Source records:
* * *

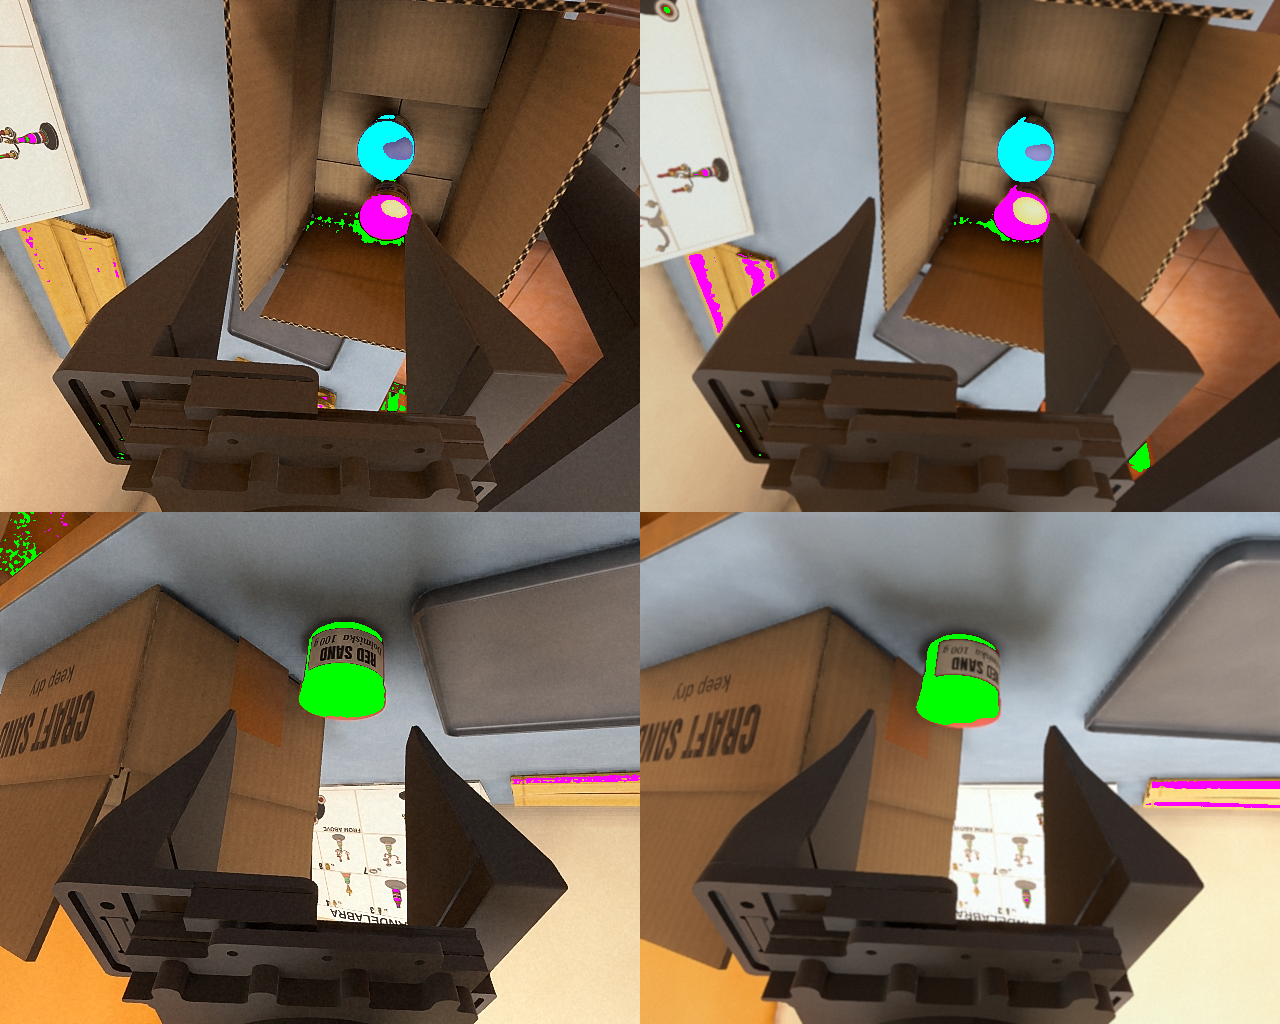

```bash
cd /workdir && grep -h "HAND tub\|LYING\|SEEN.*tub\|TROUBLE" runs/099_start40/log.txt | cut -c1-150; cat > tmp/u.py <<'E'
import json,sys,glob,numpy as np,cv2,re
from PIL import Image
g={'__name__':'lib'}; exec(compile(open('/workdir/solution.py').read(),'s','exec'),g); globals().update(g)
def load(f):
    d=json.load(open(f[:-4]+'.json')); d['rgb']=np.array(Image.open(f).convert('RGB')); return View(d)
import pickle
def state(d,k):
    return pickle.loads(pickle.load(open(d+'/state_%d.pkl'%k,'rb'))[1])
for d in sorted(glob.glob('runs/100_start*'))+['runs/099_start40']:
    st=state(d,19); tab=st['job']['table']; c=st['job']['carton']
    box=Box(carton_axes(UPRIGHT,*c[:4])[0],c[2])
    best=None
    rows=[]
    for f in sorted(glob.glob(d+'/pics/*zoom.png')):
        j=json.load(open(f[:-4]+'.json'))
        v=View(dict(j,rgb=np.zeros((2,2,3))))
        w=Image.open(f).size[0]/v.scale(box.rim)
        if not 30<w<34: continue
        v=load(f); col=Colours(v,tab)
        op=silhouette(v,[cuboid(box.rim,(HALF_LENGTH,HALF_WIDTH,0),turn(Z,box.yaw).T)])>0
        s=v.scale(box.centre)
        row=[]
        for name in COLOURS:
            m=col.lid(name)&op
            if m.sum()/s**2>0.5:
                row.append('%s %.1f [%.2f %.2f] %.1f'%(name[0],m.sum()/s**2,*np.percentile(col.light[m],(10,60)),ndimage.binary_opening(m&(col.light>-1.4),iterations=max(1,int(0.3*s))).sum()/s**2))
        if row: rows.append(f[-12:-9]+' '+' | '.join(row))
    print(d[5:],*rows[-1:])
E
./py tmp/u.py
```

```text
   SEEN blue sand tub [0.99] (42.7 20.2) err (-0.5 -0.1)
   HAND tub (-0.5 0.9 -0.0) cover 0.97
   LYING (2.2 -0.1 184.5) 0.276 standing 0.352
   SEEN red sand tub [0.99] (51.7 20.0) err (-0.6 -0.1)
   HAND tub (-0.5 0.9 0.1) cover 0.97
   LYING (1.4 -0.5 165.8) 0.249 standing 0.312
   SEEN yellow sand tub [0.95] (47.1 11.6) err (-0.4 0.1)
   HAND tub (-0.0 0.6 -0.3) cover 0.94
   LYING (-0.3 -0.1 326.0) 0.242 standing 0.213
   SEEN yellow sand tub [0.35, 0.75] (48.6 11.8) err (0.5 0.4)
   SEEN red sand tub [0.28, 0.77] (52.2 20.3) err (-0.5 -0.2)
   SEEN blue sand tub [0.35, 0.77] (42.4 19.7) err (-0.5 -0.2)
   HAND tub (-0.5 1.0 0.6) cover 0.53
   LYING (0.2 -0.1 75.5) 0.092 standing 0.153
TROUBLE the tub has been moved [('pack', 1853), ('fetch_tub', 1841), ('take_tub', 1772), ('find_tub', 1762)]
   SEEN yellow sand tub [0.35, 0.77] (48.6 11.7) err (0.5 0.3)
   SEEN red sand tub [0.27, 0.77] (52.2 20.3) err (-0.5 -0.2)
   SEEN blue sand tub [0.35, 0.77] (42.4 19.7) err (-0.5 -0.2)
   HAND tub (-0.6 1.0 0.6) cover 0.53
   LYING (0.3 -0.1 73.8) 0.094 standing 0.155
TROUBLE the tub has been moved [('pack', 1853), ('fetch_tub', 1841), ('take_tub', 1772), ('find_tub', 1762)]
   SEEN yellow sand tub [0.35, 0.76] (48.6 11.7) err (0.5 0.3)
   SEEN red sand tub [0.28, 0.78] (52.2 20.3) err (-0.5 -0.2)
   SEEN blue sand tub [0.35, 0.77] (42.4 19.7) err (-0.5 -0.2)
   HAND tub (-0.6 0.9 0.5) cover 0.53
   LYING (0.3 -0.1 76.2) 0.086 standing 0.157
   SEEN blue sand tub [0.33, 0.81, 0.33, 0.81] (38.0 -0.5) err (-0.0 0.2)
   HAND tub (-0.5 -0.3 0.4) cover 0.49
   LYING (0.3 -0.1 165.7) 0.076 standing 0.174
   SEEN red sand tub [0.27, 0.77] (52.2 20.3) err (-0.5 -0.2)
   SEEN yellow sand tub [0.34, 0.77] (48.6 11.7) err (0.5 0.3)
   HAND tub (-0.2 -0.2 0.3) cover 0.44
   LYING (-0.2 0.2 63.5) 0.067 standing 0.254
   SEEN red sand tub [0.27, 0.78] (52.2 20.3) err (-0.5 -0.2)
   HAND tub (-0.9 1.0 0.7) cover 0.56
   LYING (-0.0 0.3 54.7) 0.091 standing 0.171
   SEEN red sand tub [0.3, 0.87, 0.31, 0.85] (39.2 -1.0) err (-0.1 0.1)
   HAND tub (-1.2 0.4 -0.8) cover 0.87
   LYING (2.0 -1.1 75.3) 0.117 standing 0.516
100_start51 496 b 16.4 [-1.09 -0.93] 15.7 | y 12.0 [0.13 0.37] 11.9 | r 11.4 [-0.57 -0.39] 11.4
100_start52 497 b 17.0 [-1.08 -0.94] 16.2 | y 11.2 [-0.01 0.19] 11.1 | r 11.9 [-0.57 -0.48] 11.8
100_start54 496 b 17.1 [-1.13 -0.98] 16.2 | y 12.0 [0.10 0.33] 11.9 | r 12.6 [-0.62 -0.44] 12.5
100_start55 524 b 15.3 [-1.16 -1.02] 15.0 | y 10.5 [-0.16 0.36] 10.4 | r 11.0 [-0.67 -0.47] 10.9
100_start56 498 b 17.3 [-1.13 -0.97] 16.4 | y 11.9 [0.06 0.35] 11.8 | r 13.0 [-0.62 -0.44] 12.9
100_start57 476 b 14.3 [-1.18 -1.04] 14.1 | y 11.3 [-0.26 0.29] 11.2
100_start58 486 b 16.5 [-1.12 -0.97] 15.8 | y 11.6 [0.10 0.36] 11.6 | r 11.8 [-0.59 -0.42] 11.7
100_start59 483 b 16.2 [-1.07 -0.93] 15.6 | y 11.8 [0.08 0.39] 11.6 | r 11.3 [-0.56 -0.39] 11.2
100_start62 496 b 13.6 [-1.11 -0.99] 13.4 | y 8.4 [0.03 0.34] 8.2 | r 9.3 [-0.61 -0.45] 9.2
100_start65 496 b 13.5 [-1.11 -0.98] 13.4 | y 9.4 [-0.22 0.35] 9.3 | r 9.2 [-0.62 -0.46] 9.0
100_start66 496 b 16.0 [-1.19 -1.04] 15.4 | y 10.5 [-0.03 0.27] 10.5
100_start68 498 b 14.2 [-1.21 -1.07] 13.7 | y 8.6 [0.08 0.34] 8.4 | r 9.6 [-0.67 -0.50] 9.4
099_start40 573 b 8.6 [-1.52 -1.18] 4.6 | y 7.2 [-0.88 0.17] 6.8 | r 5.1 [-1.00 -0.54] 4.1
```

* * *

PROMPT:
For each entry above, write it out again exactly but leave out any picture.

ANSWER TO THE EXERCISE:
```bash
cd /workdir && grep -h "HAND tub\|LYING\|SEEN.*tub\|TROUBLE" runs/099_start40/log.txt | cut -c1-150; cat > tmp/u.py <<'E'
import json,sys,glob,numpy as np,cv2,re
from PIL import Image
g={'__name__':'lib'}; exec(compile(open('/workdir/solution.py').read(),'s','exec'),g); globals().update(g)
def load(f):
    d=json.load(open(f[:-4]+'.json')); d['rgb']=np.array(Image.open(f).convert('RGB')); return View(d)
import pickle
def state(d,k):
    return pickle.loads(pickle.load(open(d+'/state_%d.pkl'%k,'rb'))[1])
for d in sorted(glob.glob('runs/100_start*'))+['runs/099_start40']:
    st=state(d,19); tab=st['job']['table']; c=st['job']['carton']
    box=Box(carton_axes(UPRIGHT,*c[:4])[0],c[2])
    best=None
    rows=[]
    for f in sorted(glob.glob(d+'/pics/*zoom.png')):
        j=json.load(open(f[:-4]+'.json'))
        v=View(dict(j,rgb=np.zeros((2,2,3))))
        w=Image.open(f).size[0]/v.scale(box.rim)
        if not 30<w<34: continue
        v=load(f); col=Colours(v,tab)
        op=silhouette(v,[cuboid(box.rim,(HALF_LENGTH,HALF_WIDTH,0),turn(Z,box.yaw).T)])>0
        s=v.scale(box.centre)
        row=[]
        for name in COLOURS:
            m=col.lid(name)&op
            if m.sum()/s**2>0.5:
                row.append('%s %.1f [%.2f %.2f] %.1f'%(name[0],m.sum()/s**2,*np.percentile(col.light[m],(10,60)),ndimage.binary_opening(m&(col.light>-1.4),iterations=max(1,int(0.3*s))).sum()/s**2))
        if row: rows.append(f[-12:-9]+' '+' | '.join(row))
    print(d[5:],*rows[-1:])
E
./py tmp/u.py
```

```text
   SEEN blue sand tub [0.99] (42.7 20.2) err (-0.5 -0.1)
   HAND tub (-0.5 0.9 -0.0) cover 0.97
   LYING (2.2 -0.1 184.5) 0.276 standing 0.352
   SEEN red sand tub [0.99] (51.7 20.0) err (-0.6 -0.1)
   HAND tub (-0.5 0.9 0.1) cover 0.97
   LYING (1.4 -0.5 165.8) 0.249 standing 0.312
   SEEN yellow sand tub [0.95] (47.1 11.6) err (-0.4 0.1)
   HAND tub (-0.0 0.6 -0.3) cover 0.94
   LYING (-0.3 -0.1 326.0) 0.242 standing 0.213
   SEEN yellow sand tub [0.35, 0.75] (48.6 11.8) err (0.5 0.4)
   SEEN red sand tub [0.28, 0.77] (52.2 20.3) err (-0.5 -0.2)
   SEEN blue sand tub [0.35, 0.77] (42.4 19.7) err (-0.5 -0.2)
   HAND tub (-0.5 1.0 0.6) cover 0.53
   LYING (0.2 -0.1 75.5) 0.092 standing 0.153
TROUBLE the tub has been moved [('pack', 1853), ('fetch_tub', 1841), ('take_tub', 1772), ('find_tub', 1762)]
   SEEN yellow sand tub [0.35, 0.77] (48.6 11.7) err (0.5 0.3)
   SEEN red sand tub [0.27, 0.77] (52.2 20.3) err (-0.5 -0.2)
   SEEN blue sand tub [0.35, 0.77] (42.4 19.7) err (-0.5 -0.2)
   HAND tub (-0.6 1.0 0.6) cover 0.53
   LYING (0.3 -0.1 73.8) 0.094 standing 0.155
TROUBLE the tub has been moved [('pack', 1853), ('fetch_tub', 1841), ('take_tub', 1772), ('find_tub', 1762)]
   SEEN yellow sand tub [0.35, 0.76] (48.6 11.7) err (0.5 0.3)
   SEEN red sand tub [0.28, 0.78] (52.2 20.3) err (-0.5 -0.2)
   SEEN blue sand tub [0.35, 0.77] (42.4 19.7) err (-0.5 -0.2)
   HAND tub (-0.6 0.9 0.5) cover 0.53
   LYING (0.3 -0.1 76.2) 0.086 standing 0.157
   SEEN blue sand tub [0.33, 0.81, 0.33, 0.81] (38.0 -0.5) err (-0.0 0.2)
   HAND tub (-0.5 -0.3 0.4) cover 0.49
   LYING (0.3 -0.1 165.7) 0.076 standing 0.174
   SEEN red sand tub [0.27, 0.77] (52.2 20.3) err (-0.5 -0.2)
   SEEN yellow sand tub [0.34, 0.77] (48.6 11.7) err (0.5 0.3)
   HAND tub (-0.2 -0.2 0.3) cover 0.44
   LYING (-0.2 0.2 63.5) 0.067 standing 0.254
   SEEN red sand tub [0.27, 0.78] (52.2 20.3) err (-0.5 -0.2)
   HAND tub (-0.9 1.0 0.7) cover 0.56
   LYING (-0.0 0.3 54.7) 0.091 standing 0.171
   SEEN red sand tub [0.3, 0.87, 0.31, 0.85] (39.2 -1.0) err (-0.1 0.1)
   HAND tub (-1.2 0.4 -0.8) cover 0.87
   LYING (2.0 -1.1 75.3) 0.117 standing 0.516
100_start51 496 b 16.4 [-1.09 -0.93] 15.7 | y 12.0 [0.13 0.37] 11.9 | r 11.4 [-0.57 -0.39] 11.4
100_start52 497 b 17.0 [-1.08 -0.94] 16.2 | y 11.2 [-0.01 0.19] 11.1 | r 11.9 [-0.57 -0.48] 11.8
100_start54 496 b 17.1 [-1.13 -0.98] 16.2 | y 12.0 [0.10 0.33] 11.9 | r 12.6 [-0.62 -0.44] 12.5
100_start55 524 b 15.3 [-1.16 -1.02] 15.0 | y 10.5 [-0.16 0.36] 10.4 | r 11.0 [-0.67 -0.47] 10.9
100_start56 498 b 17.3 [-1.13 -0.97] 16.4 | y 11.9 [0.06 0.35] 11.8 | r 13.0 [-0.62 -0.44] 12.9
100_start57 476 b 14.3 [-1.18 -1.04] 14.1 | y 11.3 [-0.26 0.29] 11.2
100_start58 486 b 16.5 [-1.12 -0.97] 15.8 | y 11.6 [0.10 0.36] 11.6 | r 11.8 [-0.59 -0.42] 11.7
100_start59 483 b 16.2 [-1.07 -0.93] 15.6 | y 11.8 [0.08 0.39] 11.6 | r 11.3 [-0.56 -0.39] 11.2
100_start62 496 b 13.6 [-1.11 -0.99] 13.4 | y 8.4 [0.03 0.34] 8.2 | r 9.3 [-0.61 -0.45] 9.2
100_start65 496 b 13.5 [-1.11 -0.98] 13.4 | y 9.4 [-0.22 0.35] 9.3 | r 9.2 [-0.62 -0.46] 9.0
100_start66 496 b 16.0 [-1.19 -1.04] 15.4 | y 10.5 [-0.03 0.27] 10.5
100_start68 498 b 14.2 [-1.21 -1.07] 13.7 | y 8.6 [0.08 0.34] 8.4 | r 9.6 [-0.67 -0.50] 9.4
099_start40 573 b 8.6 [-1.52 -1.18] 4.6 | y 7.2 [-0.88 0.17] 6.8 | r 5.1 [-1.00 -0.54] 4.1
```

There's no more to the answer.